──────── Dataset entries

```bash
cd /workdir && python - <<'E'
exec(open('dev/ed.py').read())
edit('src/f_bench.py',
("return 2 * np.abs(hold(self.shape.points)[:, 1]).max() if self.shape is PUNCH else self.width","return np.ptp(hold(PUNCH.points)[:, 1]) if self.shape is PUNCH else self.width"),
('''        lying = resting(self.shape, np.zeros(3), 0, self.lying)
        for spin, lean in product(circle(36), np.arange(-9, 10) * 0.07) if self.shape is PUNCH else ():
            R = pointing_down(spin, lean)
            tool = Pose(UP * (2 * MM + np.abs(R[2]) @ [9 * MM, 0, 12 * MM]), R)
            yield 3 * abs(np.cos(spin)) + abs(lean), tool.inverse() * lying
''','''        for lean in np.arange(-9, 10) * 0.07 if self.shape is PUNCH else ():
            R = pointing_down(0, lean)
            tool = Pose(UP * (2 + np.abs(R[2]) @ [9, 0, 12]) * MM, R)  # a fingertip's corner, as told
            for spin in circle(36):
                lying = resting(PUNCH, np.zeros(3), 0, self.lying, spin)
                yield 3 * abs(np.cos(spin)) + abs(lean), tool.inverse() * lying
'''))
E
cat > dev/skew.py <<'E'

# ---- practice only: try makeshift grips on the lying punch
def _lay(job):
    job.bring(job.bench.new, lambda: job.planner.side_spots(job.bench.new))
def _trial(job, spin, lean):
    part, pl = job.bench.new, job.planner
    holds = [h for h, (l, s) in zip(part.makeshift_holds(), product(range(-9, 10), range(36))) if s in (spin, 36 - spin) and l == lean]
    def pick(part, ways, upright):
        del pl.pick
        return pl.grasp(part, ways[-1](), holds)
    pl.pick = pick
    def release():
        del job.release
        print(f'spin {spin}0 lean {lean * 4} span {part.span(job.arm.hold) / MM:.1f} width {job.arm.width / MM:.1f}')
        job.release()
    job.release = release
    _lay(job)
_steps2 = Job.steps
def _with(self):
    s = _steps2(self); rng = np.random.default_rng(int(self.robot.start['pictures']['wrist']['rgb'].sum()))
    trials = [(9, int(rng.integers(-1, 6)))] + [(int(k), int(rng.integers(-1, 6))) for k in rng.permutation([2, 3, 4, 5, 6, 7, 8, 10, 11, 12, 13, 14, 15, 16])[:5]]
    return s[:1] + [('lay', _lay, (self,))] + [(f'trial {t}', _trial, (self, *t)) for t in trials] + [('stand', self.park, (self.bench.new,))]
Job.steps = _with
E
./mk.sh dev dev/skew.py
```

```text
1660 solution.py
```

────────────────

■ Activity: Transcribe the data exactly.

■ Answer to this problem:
```bash
cd /workdir && python - <<'E'
exec(open('dev/ed.py').read())
edit('src/f_bench.py',
("return 2 * np.abs(hold(self.shape.points)[:, 1]).max() if self.shape is PUNCH else self.width","return np.ptp(hold(PUNCH.points)[:, 1]) if self.shape is PUNCH else self.width"),
('''        lying = resting(self.shape, np.zeros(3), 0, self.lying)
        for spin, lean in product(circle(36), np.arange(-9, 10) * 0.07) if self.shape is PUNCH else ():
            R = pointing_down(spin, lean)
            tool = Pose(UP * (2 * MM + np.abs(R[2]) @ [9 * MM, 0, 12 * MM]), R)
            yield 3 * abs(np.cos(spin)) + abs(lean), tool.inverse() * lying
''','''        for lean in np.arange(-9, 10) * 0.07 if self.shape is PUNCH else ():
            R = pointing_down(0, lean)
            tool = Pose(UP * (2 + np.abs(R[2]) @ [9, 0, 12]) * MM, R)  # a fingertip's corner, as told
            for spin in circle(36):
                lying = resting(PUNCH, np.zeros(3), 0, self.lying, spin)
                yield 3 * abs(np.cos(spin)) + abs(lean), tool.inverse() * lying
'''))
E
cat > dev/skew.py <<'E'

# ---- practice only: try makeshift grips on the lying punch
def _lay(job):
    job.bring(job.bench.new, lambda: job.planner.side_spots(job.bench.new))
def _trial(job, spin, lean):
    part, pl = job.bench.new, job.planner
    holds = [h for h, (l, s) in zip(part.makeshift_holds(), product(range(-9, 10), range(36))) if s in (spin, 36 - spin) and l == lean]
    def pick(part, ways, upright):
        del pl.pick
        return pl.grasp(part, ways[-1](), holds)
    pl.pick = pick
    def release():
        del job.release
        print(f'spin {spin}0 lean {lean * 4} span {part.span(job.arm.hold) / MM:.1f} width {job.arm.width / MM:.1f}')
        job.release()
    job.release = release
    _lay(job)
_steps2 = Job.steps
def _with(self):
    s = _steps2(self); rng = np.random.default_rng(int(self.robot.start['pictures']['wrist']['rgb'].sum()))
    trials = [(9, int(rng.integers(-1, 6)))] + [(int(k), int(rng.integers(-1, 6))) for k in rng.permutation([2, 3, 4, 5, 6, 7, 8, 10, 11, 12, 13, 14, 15, 16])[:5]]
    return s[:1] + [('lay', _lay, (self,))] + [(f'trial {t}', _trial, (self, *t)) for t in trials] + [('stand', self.park, (self.bench.new,))]
Job.steps = _with
E
./mk.sh dev dev/skew.py
```

```text
1660 solution.py
```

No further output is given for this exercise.